A cozinha de Heston Blumenthal em Londres

 

Heston Blumenthal é um dos mais emblemáticos e talentosos chefs britânicos e Londres uma das capitais gastronómicas do mundo. Talvez por isso não foi de estranhar que quando iniciaram o período de reservas do Dinner, uns meses antes da inauguração (em 2011), os telefones não pararam de tocar. Foram seiscentas, as chamadas no primeiro dia e rapidamente o restaurante esgotou para os três meses seguintes. Os números impressionam, sobretudo, se tivermos em conta que se trata de um fine dining. São 50 pessoas na cozinha a preparar 240 a 280 refeições por dia, ao almoço e ao jantar, de segunda-feira a domingo. Paradoxalmente é um número baixo, mas com um grande significado, aquele que mais surpreendeu o mundo da gastronomia quando, em finais de Abril, se soube que o Dinner tinha alcançado a 7ª posição do World’s 50 Best Restaurants (em 2012 tinha sido 11º). Curiosamente o seu principal restaurante, o Fat Duck, em Bray, aquele que tornou Blumenthal famoso, cairia para o 33º lugar.
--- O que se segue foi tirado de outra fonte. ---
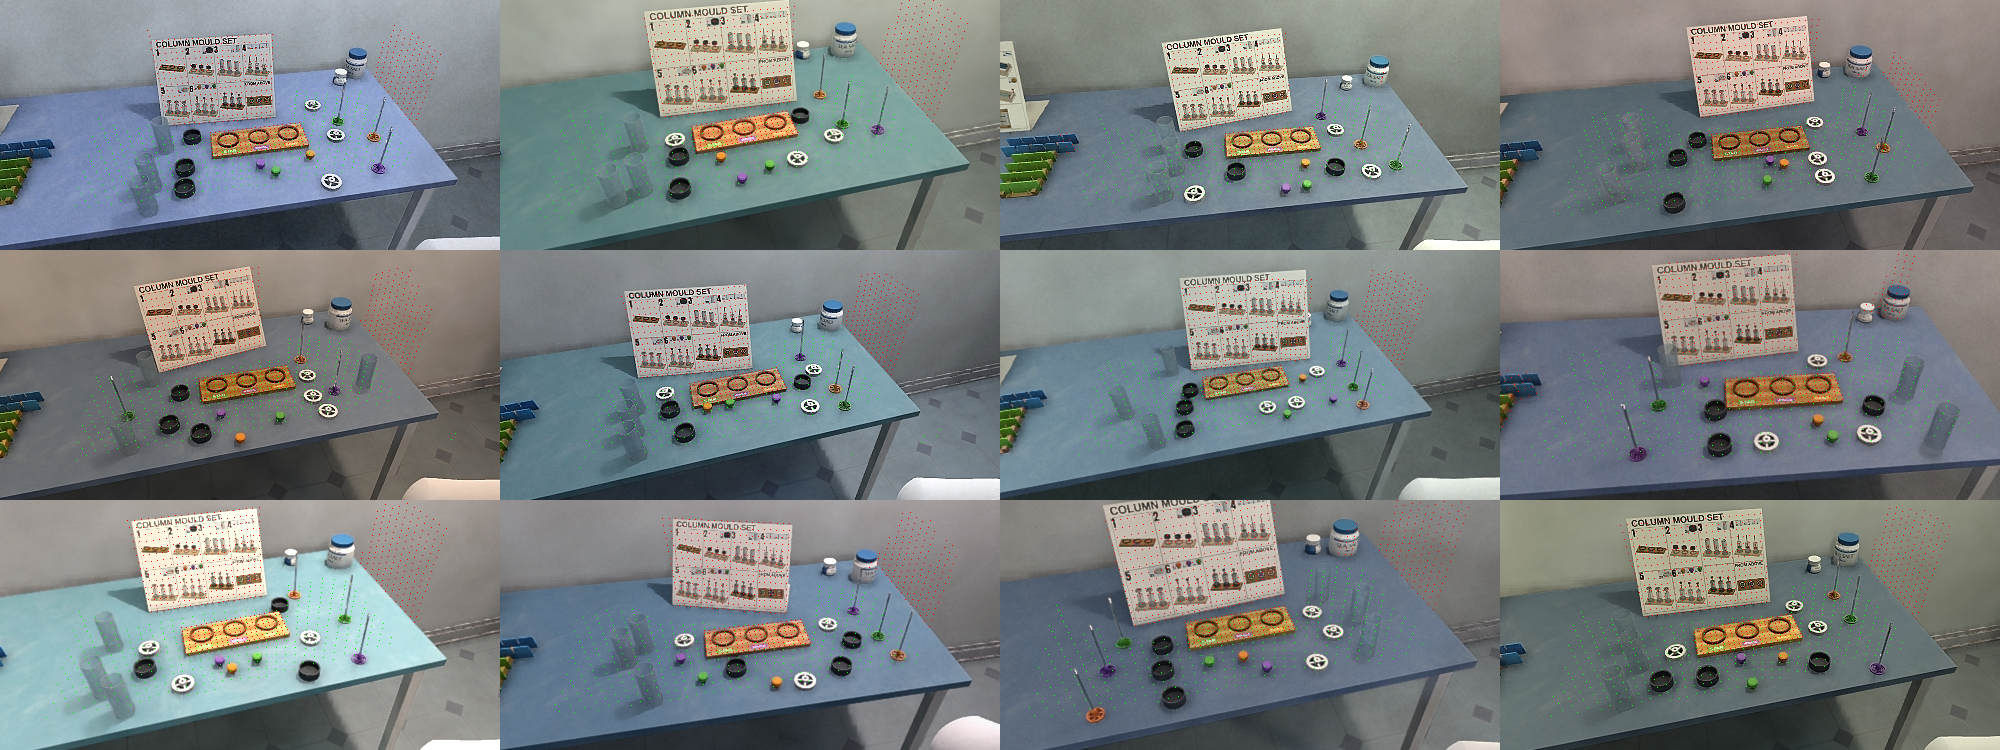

O Dinner fica junto ao Hyde Park, no luxuoso Hotel Mandarin Oriental, em Knightsbridge, a meia dúzia de metros do popular armazém Harrod’s. A entrada faz-se pelo hotel, mas a pompa fica à porta dado que o ambiente é relativamente informal (não há toalhas nas mesas, por exemplo,). Como esperava, o restaurante estava cheio. Ainda assim, não deixou de espantar a animação reinante num jantar de domingo. Mais parecia um sábado à noite.

 

Ao contrário da complexidade dos pratos do Fat Duck, no Dinner as propostas são aparentemente (mais) simples e, com excepção para quem reserva a mesa do chef, não há menu de degustação. Aqui o conceito definido por Blumenthal com o seu chef executivo, Ashley Palmer-Watts, remete para a história, para as cozinhas das eras Tudor, Medieval e Victoriana. A lista é composta por 8 entradas (de £14,50 e £17), 10 pratos principais(de £26 e £38) e 7 sobremesas (de 9£ e 12£) e em todas é revelada época e/ou a fonte de inspiração do prato. Por exemplo o ‘roast marrowbone’ (osso com tutano assado) é de 1720 e o ‘brown bread ice cream’ (gelado de pão escuro) de 1810.

Éramos três para jantar e por isso havia a possibilidade de experimentar 9 das propostas. Uma escolha inevitável teria de ser a "Meat Fruit" (na foto), uma réplica perfeita de uma tangerina feita com mousse de fígado de galinha e foie gras, envolvida numa capa de gelatina feita a partir do puré do citrino. Antes de vir para a mesa a peça leva um choque térmico ao sair do frio e liberta umas micro gotas que lembram a textura porosa da casca de tangerina. Parece tão real que ficamos na dúvida se é comestível. Na verdade tudo se come com excepção das folhas e resulta tão bem no palato como aparenta. A mousse de textura cremosa tem um sabor profundo e deixa, no final, um toque de especiarias e de citrinos, quando se envolve com a capa. De acompanhamento apenas umas fatias de (bom) pão torrado. Perfeito. Mais seria menos.

 

A segunda entrada não foi menos admirável: “savoury porridge” (foto de cima). O porridge é uma papa de aveia muito comum no pequeno almoço dos ingleses. Blumenthal já tinha ficado famoso por fazer uma versão salgada com caracóis, mas aqui apresenta-o com perninhas de rã panadas. A textura e o sabor da papa de aveia estão lá mas há uma incrível e pungente presença do alho e da salsa, que é contraposta pelos sabores característico do funcho e de beterraba fumada. As perninhas de rã, num leve panado estaladiço, foram uma espécie de cereja no topo do bolo. A nível manteve-se alto com a terceira entrada (foto em baixo), umas vieiras com pepino assado e ketchup de pepino (originalmente a receita do ketchup seria assim, segundo nos explicaram. Só mais tarde este molho passou a ser feito de tomate). Pepino assado soa estranho mas resulta bem. O ketchup é guloso, com um travo ácido oportuno, e as vieiras encorpadas, resultando tudo num conjunto harmonioso.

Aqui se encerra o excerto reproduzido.